Journal of Chemical Information and Modeling
|October 15, 2024
Summary
We introduce an open-source Python implementation of the Scaffold Identification and Naming System (SCINS) for organizing chemical structures. SCINS offers a balanced approach to chemical space partitioning, useful for analyzing large compound databases and screening results.
Area of Science:
- Computational chemistry
- Cheminformatics
- Drug discovery
Background:
- Organizing chemical structures is crucial for compound library analysis and hit list postprocessing.
- Existing methods like clustering are computationally intensive, while rule-based methods (e.g., Murcko scaffolds) can be too fine-grained.
- There is a need for methods balancing granularity and computational efficiency in chemical space partitioning.
Purpose of the Study:
- To provide an open-source Python implementation of the Scaffold Identification and Naming System (SCINS).

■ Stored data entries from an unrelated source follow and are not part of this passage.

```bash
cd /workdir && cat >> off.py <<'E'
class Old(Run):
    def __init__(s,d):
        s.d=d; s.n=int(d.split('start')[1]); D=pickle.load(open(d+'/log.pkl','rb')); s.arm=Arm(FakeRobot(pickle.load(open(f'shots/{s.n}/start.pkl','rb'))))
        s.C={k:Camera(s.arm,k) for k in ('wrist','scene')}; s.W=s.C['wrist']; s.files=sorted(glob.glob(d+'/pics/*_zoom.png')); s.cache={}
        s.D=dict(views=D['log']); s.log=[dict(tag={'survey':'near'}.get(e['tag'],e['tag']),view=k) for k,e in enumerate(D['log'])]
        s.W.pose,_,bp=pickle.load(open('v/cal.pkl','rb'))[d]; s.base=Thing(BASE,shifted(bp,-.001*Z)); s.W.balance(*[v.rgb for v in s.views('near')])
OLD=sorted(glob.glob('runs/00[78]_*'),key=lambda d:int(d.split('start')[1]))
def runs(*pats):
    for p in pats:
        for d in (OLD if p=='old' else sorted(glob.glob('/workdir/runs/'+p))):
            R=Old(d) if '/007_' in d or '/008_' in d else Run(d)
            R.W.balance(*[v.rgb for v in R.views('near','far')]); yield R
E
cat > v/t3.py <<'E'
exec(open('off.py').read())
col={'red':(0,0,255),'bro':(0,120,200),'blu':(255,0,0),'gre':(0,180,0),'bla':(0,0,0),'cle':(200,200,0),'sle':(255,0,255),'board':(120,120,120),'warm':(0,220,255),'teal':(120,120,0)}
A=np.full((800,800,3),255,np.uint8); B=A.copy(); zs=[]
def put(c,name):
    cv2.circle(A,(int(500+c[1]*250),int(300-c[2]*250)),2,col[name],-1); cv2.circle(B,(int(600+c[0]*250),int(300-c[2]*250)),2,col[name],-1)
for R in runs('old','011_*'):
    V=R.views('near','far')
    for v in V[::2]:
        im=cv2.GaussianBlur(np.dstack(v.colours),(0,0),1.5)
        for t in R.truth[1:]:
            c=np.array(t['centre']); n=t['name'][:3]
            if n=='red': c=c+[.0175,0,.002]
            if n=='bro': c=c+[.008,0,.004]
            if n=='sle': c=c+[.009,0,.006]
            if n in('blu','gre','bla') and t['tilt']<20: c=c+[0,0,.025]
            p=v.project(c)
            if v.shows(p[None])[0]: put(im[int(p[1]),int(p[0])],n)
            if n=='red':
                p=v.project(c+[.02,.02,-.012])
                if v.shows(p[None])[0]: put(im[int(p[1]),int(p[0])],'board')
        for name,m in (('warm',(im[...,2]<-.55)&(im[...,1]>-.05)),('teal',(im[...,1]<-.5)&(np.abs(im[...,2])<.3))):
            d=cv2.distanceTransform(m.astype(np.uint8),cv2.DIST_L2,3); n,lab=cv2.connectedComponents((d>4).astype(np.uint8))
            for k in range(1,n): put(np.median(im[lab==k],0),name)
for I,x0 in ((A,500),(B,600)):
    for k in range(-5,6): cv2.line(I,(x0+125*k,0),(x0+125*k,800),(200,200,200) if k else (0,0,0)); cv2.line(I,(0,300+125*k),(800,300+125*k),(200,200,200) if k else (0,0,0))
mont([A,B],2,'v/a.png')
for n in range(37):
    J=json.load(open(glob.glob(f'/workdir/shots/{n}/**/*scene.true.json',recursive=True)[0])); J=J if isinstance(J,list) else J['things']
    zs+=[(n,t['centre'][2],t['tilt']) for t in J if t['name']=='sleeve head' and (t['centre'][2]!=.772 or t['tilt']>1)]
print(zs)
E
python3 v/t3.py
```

- To characterize SCINS and demonstrate its utility in analyzing chemical databases and guiding compound selection.
- To facilitate wider adoption and application of the SCINS method in cheminformatics.
Main Methods:
- Developed an open-source Python implementation of SCINS, relying solely on the RDKit library.
- Applied SCINS to large chemical databases, including Enamine REAL Diverse and ChEMBL.
- Evaluated SCINS performance in identifying sparse and dense regions of chemical space and grouping bioactive compounds.
Main Results:
- SCINS effectively identifies sparsely and densely populated regions within large chemical datasets.
- Enamine REAL Diverse occupies a smaller SCINS space compared to ChEMBL, contrasting with Murcko scaffold analysis.
- SCINS provides chemically intuitive groupings for medium-sized bioactive compound sets, aiding virtual screening and hit list analysis.
Conclusions:
- The open-source SCINS implementation offers a computationally efficient and balanced approach to chemical structure organization.
- SCINS is valuable for exploring large chemical spaces and selecting relevant compounds for drug discovery.
- This work provides a practical tool and validation for the SCINS methodology in cheminformatics applications.